Pharmaceutical Business review

Invitrogen and Applied Biosystems amend merger agreement

Under the prior terms of the merger agreement, completion of the merger was conditioned on the receipt of an opinion from each party’s counsel to the effect that the merger will be treated as a tax-free reorganization under Section 368(a) of the internal revenue code.

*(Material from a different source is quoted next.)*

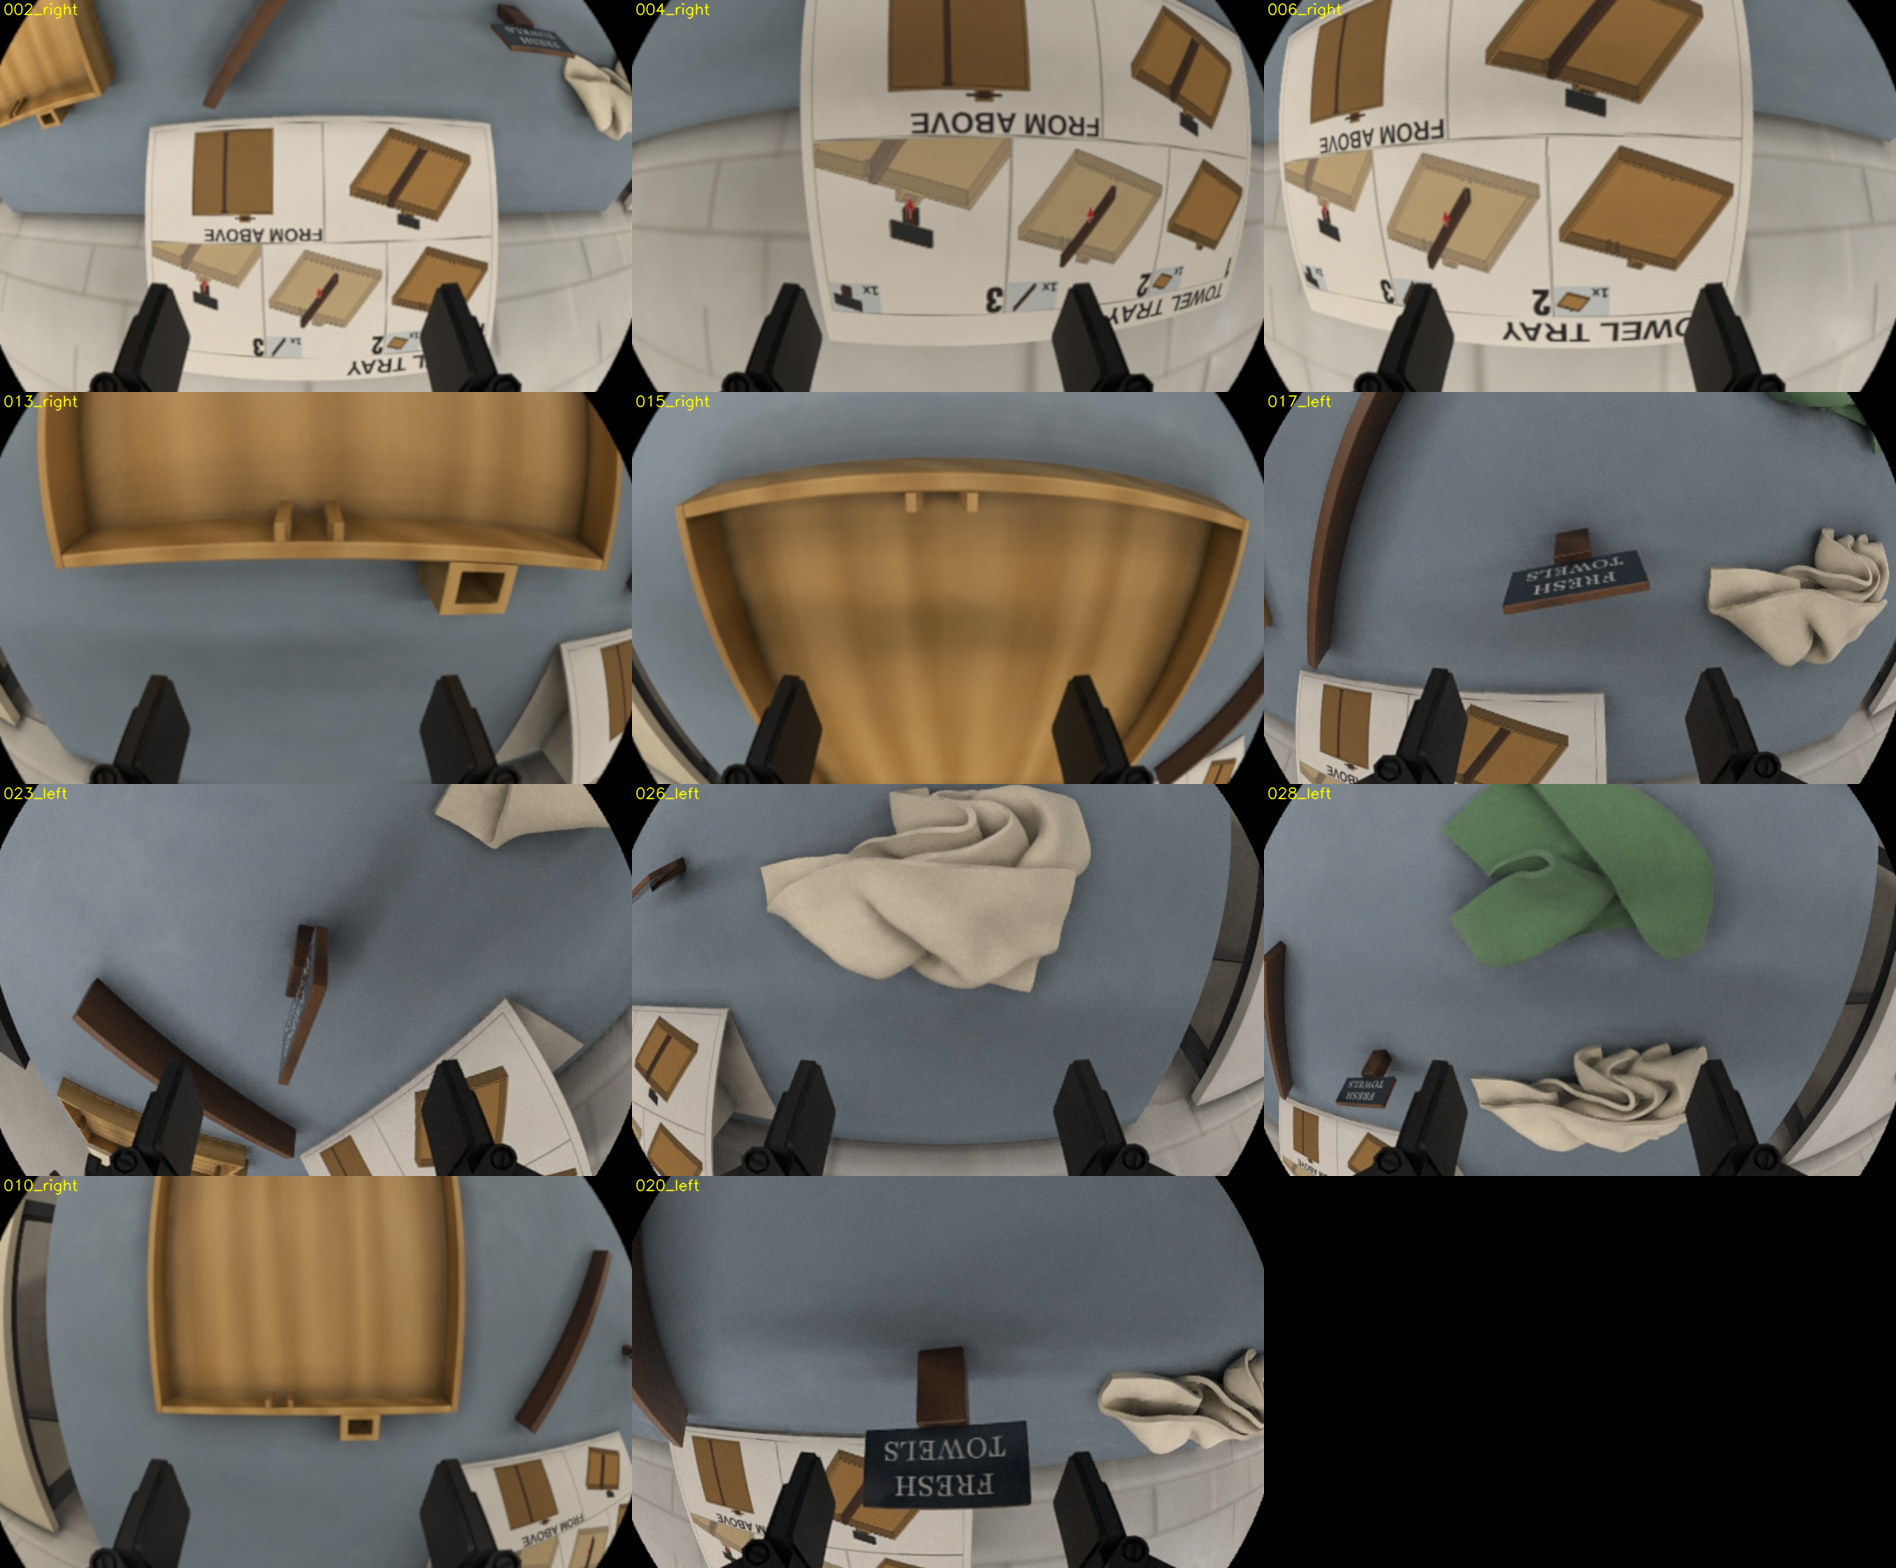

Given the unprecedented market conditions of the past few weeks, and the current trading price of Invitrogen’s common stock, the parties determined that they currently might not be able to obtain the necessary opinions because of the relative value of the cash consideration to be received by Applied Biosystems stockholders as compared to the value of the stock consideration they will receive. Applicable tax regulations generally limit the percentage of the consideration that can be paid in cash if the transaction is to qualify as a tax-free reorganization.

Under the US tax code, if the merger qualifies as a tax-free reorganization for tax purposes, gain realized by a US holder of Applied Biosystems stock will only be taxable to the extent of the cash portion of the merger consideration. Loss, if any, will not be recognized at the time of the merger.

If the merger does not qualify as a tax-free reorganization, then US holders of Applied Biosystems stock will recognize gain (or loss) to the extent that the value of the cash and stock consideration they receive exceeds (or is less than) the tax basis of the Applied Biosystems shares they own.